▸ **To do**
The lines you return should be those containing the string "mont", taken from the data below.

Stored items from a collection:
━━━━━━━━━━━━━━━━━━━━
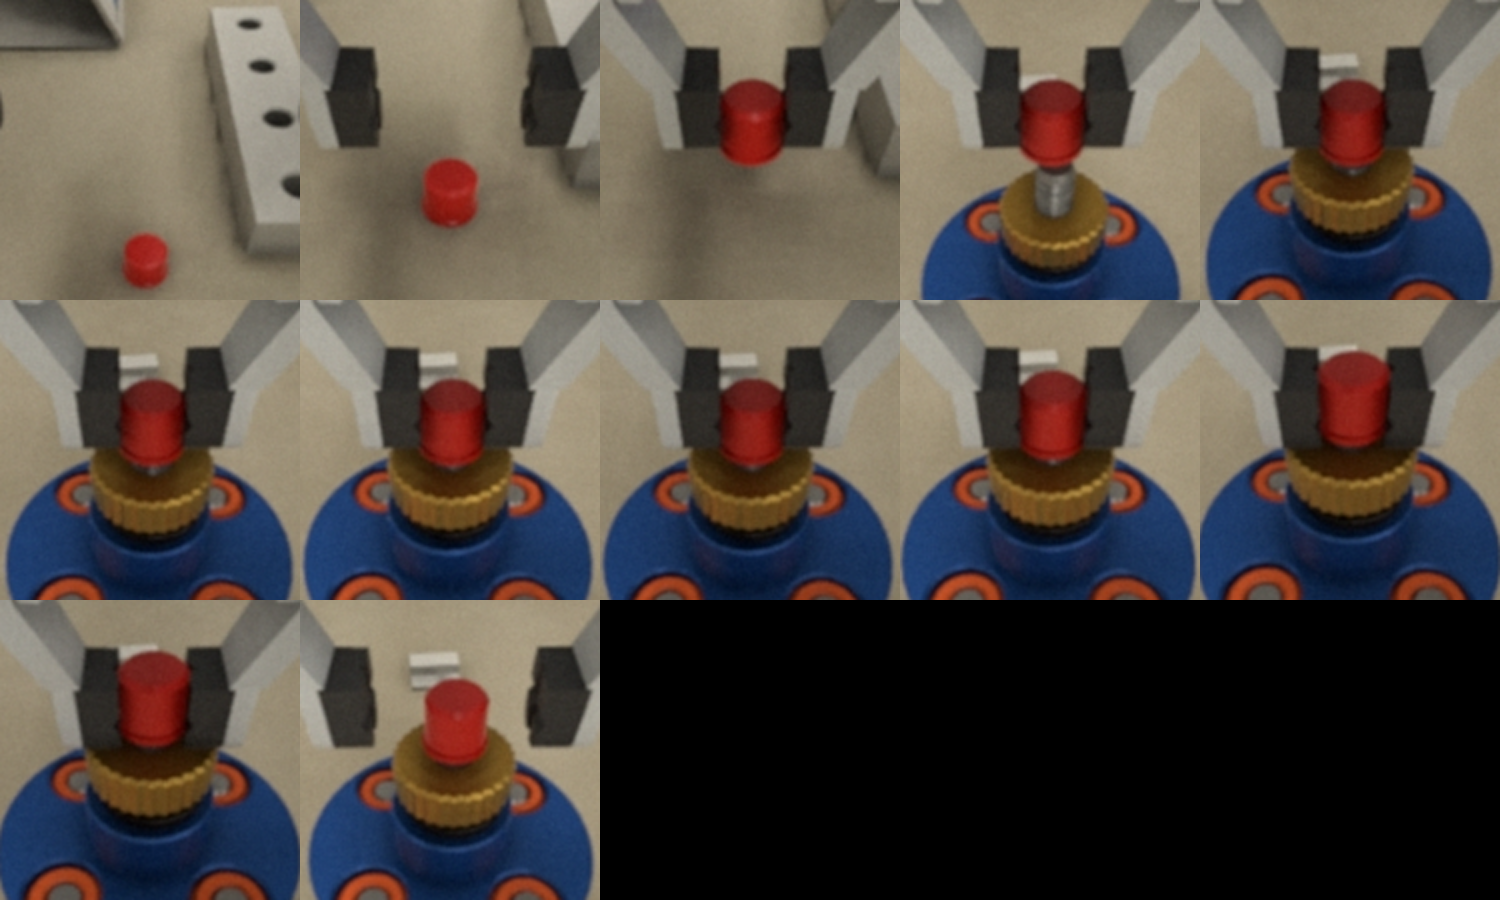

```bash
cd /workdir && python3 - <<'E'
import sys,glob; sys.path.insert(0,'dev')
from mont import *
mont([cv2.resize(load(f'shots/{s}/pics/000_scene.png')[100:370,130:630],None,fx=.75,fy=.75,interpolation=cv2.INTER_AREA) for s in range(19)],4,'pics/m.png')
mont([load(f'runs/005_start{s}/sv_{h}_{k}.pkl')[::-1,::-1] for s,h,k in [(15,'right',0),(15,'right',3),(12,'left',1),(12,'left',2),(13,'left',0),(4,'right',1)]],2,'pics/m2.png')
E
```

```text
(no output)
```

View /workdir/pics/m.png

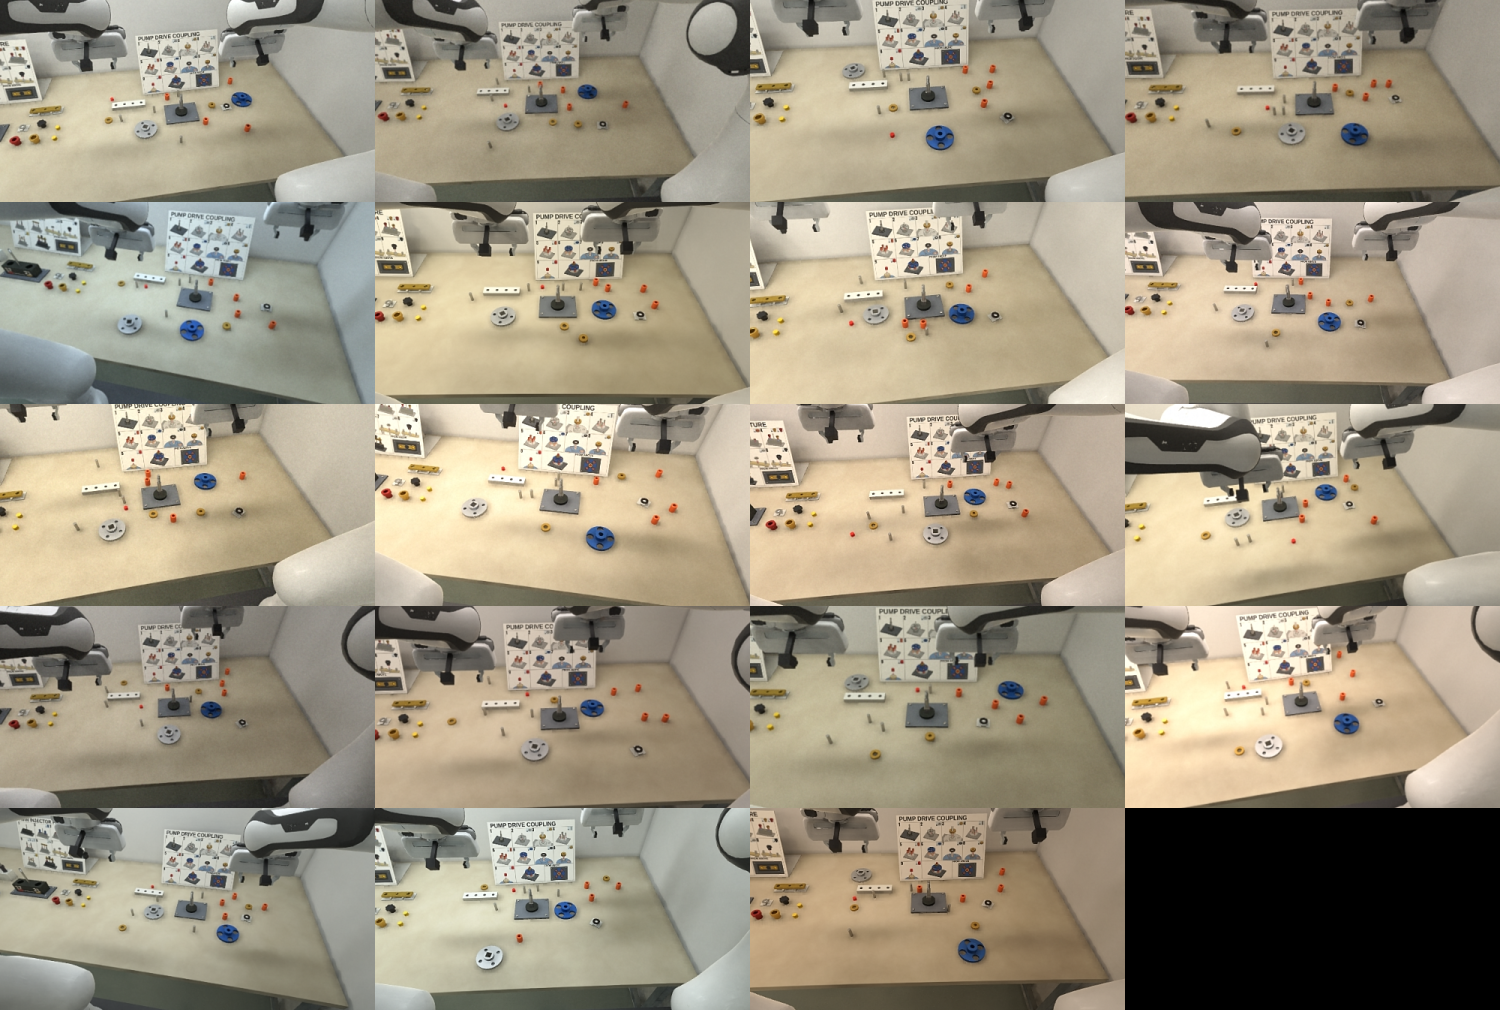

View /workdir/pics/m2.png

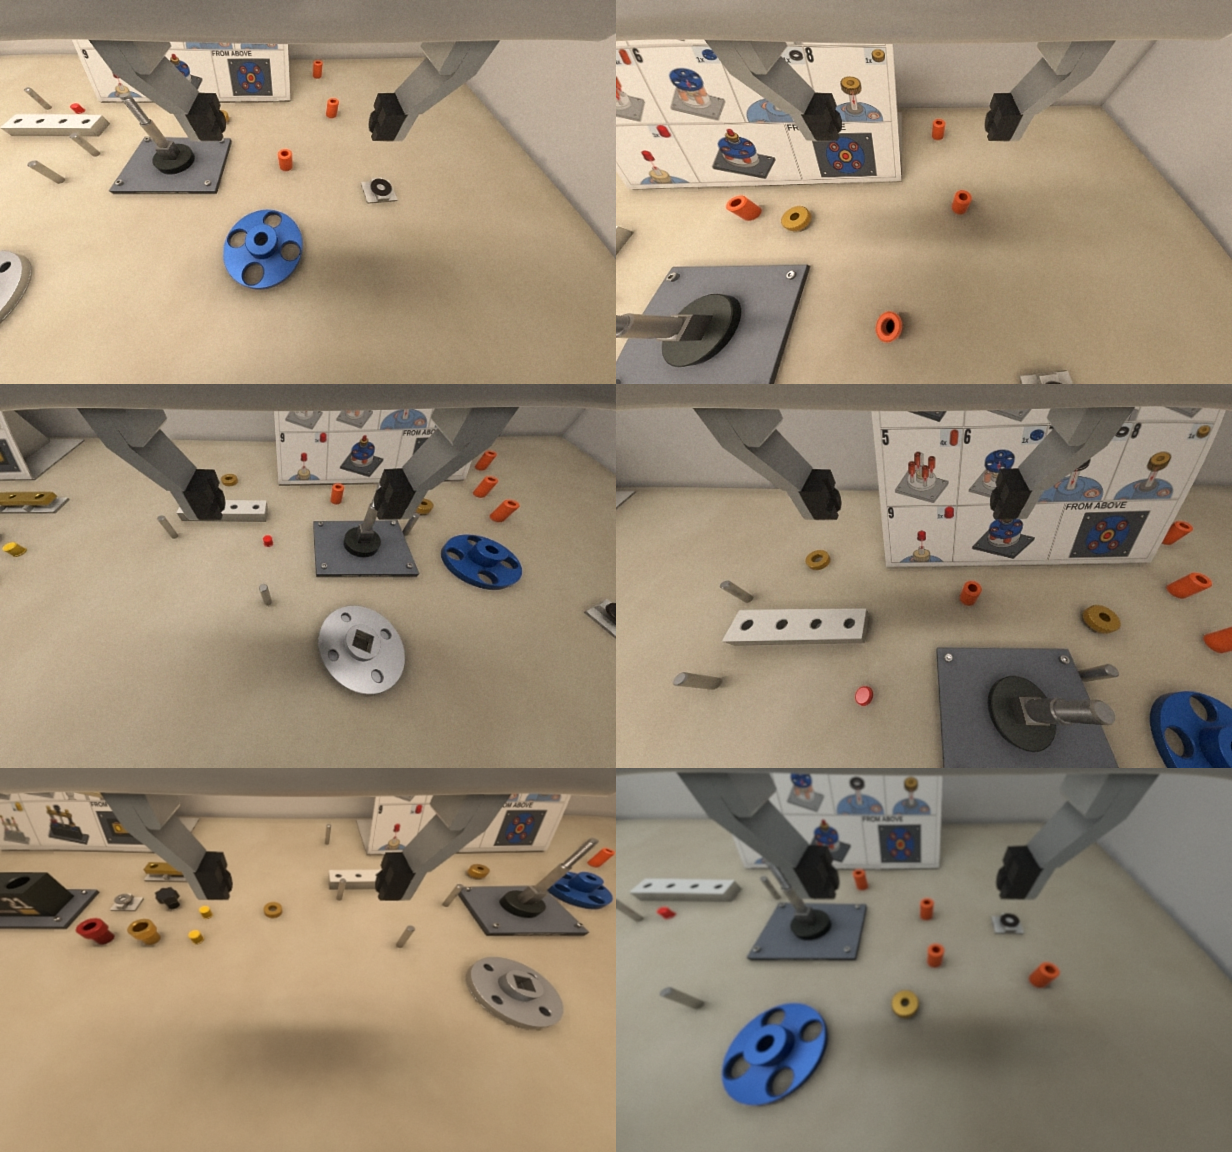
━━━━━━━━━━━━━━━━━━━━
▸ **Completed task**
from mont import *
mont([cv2.resize(load(f'shots/{s}/pics/000_scene.png')[100:370,130:630],None,fx=.75,fy=.75,interpolation=cv2.INTER_AREA) for s in range(19)],4,'pics/m.png')
mont([load(f'runs/005_start{s}/sv_{h}_{k}.pkl')[::-1,::-1] for s,h,k in [(15,'right',0),(15,'right',3),(12,'left',1),(12,'left',2),(13,'left',0),(4,'right',1)]],2,'pics/m2.png')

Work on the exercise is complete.